Despite marginal revenue growth in Q2 2023, a wide range of Nigerian companies have reported substantial reductions in their profit margins.
The downturn is consistent across sectors, excluding banks and insurance firms, according to recently released financial statements.
A survey of the second quarter results of about 28 companies cut across manufacturing, telco, oil and gas, and consumer goods companies reveal their profit margin dipped to just 2.53% in the second quarter of 2023.
This compares to 15.63% in the first quarter of 2023 and 14.35% in the second quarter of 2022.
Whilst the companies reported a combined revenue of N2.67 trillion in the quarter under review (N2.369 trillion in Q1), their profits dipped to N67.5 billion (compared to N379.3 billion in Q1 and N302 billion a year earlier).
Beta Plc, a leading manufacturing firm, reported a Q2 2023 revenue of N14,857.99 million, showing little change when compared to N14,983.72 million in Q1 2023.
However, their profit after tax for the quarter was N2,159 million, only a slight increase from N1891 million in the previous quarter.
Similarly, BUA Foods, one of Nigeria’s top food production companies, announced a Q2 2023 revenue of N176,611.95 million, a substantial increase from N144,318.35 million in Q1 2023.
Despite this, the company’s profit after tax for Q2 rose to N54,648 million, which is not proportional to the increase in revenue.
BUA Cement also reported profitability growth. These were the only few companies that reported improved margins. The rest reported profitability dips.
Margin dips across most companies
Two other companies, Cadbury Plc and Dangote Sugar, reported concerning drops in their profit margins. Cadbury Plc registered a Q2 2023 revenue of N19,044.63 million but saw a dramatic decrease in profit after tax swinging into a loss of N17.9 billion.
Meanwhile, Dangote Sugar revealed its Q2 2023 loss after tax as N40.79 billion, a significant decrease from N11.3 billion same period in 2022, even though revenues rose slightly.
The telecom giant MTN also reported subdued profit margins. Despite a Q2 2023 revenue of N590,605.00 million, the company’s profit after tax fell to N27.2 billion from N84.8 billion in the same period in 2022.

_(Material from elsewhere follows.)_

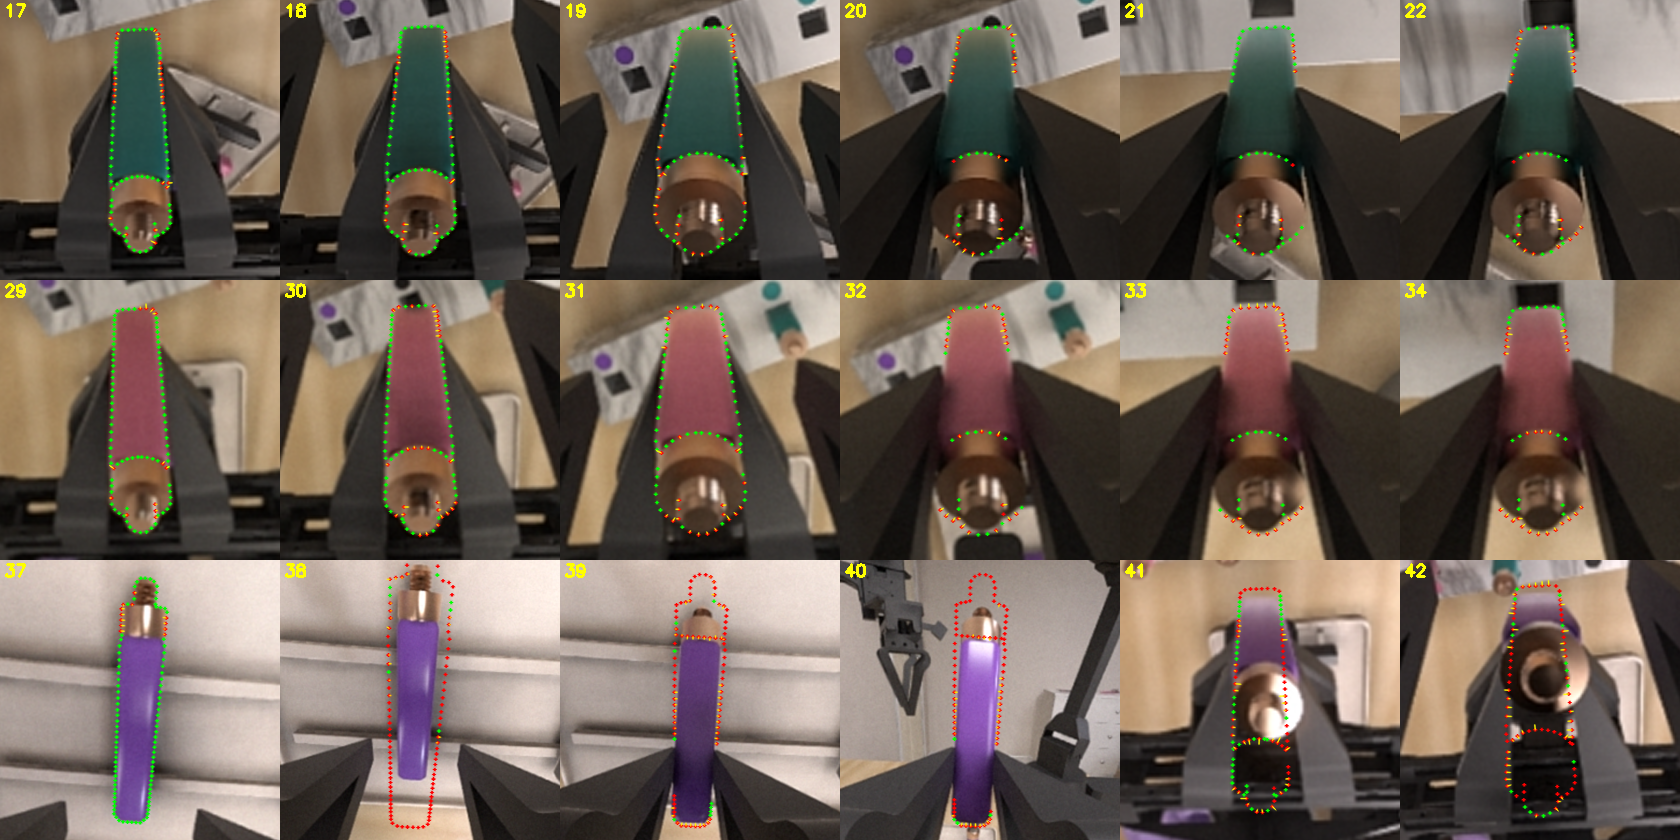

Cement giant, Dangote Cement also reported margin drops with profits of N69 billion in the second quarter which represented a profit margin of 12.7% compared to 16.78% same period in 2022.
This trend of shrinking profit margins, despite marginally increasing or stable revenues, has been observed across the board for the second quarter of 2023.
Financial experts speculate that various economic factors could be contributing to this phenomenon, but no official explanations have been offered by the companies in question.
Experts attribute this concerning trend to a multitude of factors including the depreciation of foreign currency after the unification of the exchange rate window, the removal of fuel subsidies, and persistently high inflation rates.
The devaluation of the Nigerian Naira following the unification of the exchange rate window has notably affected operating expenses, especially for companies reliant on imported raw materials. Forex losses have compounded the issue further.
In addition, the removal of fuel subsidies has spiralled transportation and energy costs upwards, impacting bottom lines.
The unification of the exchange rate window was aimed at creating a more transparent and efficient forex market. While the intention may have been noble, the immediate repercussions have been harsh for businesses.
Similarly, the removal of fuel subsidies, intended to reduce government expenditure and allocate funds to other sectors, has resulted in increased operating expenses for companies, thereby impacting their bottom line.
For example, Dangote Sugar swung into losses after it reported a whopping exchange rate loss of N83 billion in the second quarter of 2023 alone. Cadbury reported an unrealized exchange rate loss of N21.2 billion in the first half of 2023.
Nigeria’s telecoms giant, MTN also reported an unrealized forex loss of N131.5 billion in the first half of 2023, forcing a margin drop.
MTN also suggests its outlook for the rest of the year will depend on “the impacts of the levels of the exchange rate and the new VAT on tower leases effective September 2023” which it considers a key near-term risk to its medium-term guidance.
Dangote Sugar also blamed its losses on the impact of the devaluation of the Naira compared to the USD. Looking forward it suggests paying down its forex loans will be its strategic focus.
- “The adoption of cost optimization strategies, including strategies to defray FX-denominated obligations will remain a major focus, as well as maintaining customer satisfaction, product quality, production, and supply chain efficiency.”
Outlook for the rest of the year
As the investment community eagerly anticipates third-quarter financial results, the prevailing economic conditions are becoming an increasing concern for investors.
Recent data from the Purchasing Managers’ Index (PMI) indicates that companies are grappling with rising cost pressures, leading to a notable uptick in their expense columns.
Conversely, many companies are encountering obstacles in raising their selling prices, as the purchasing power of the average Nigerian continues to diminish.
This presents a double-edged sword for businesses, as they struggle to navigate the complexities of an uncertain economic landscape.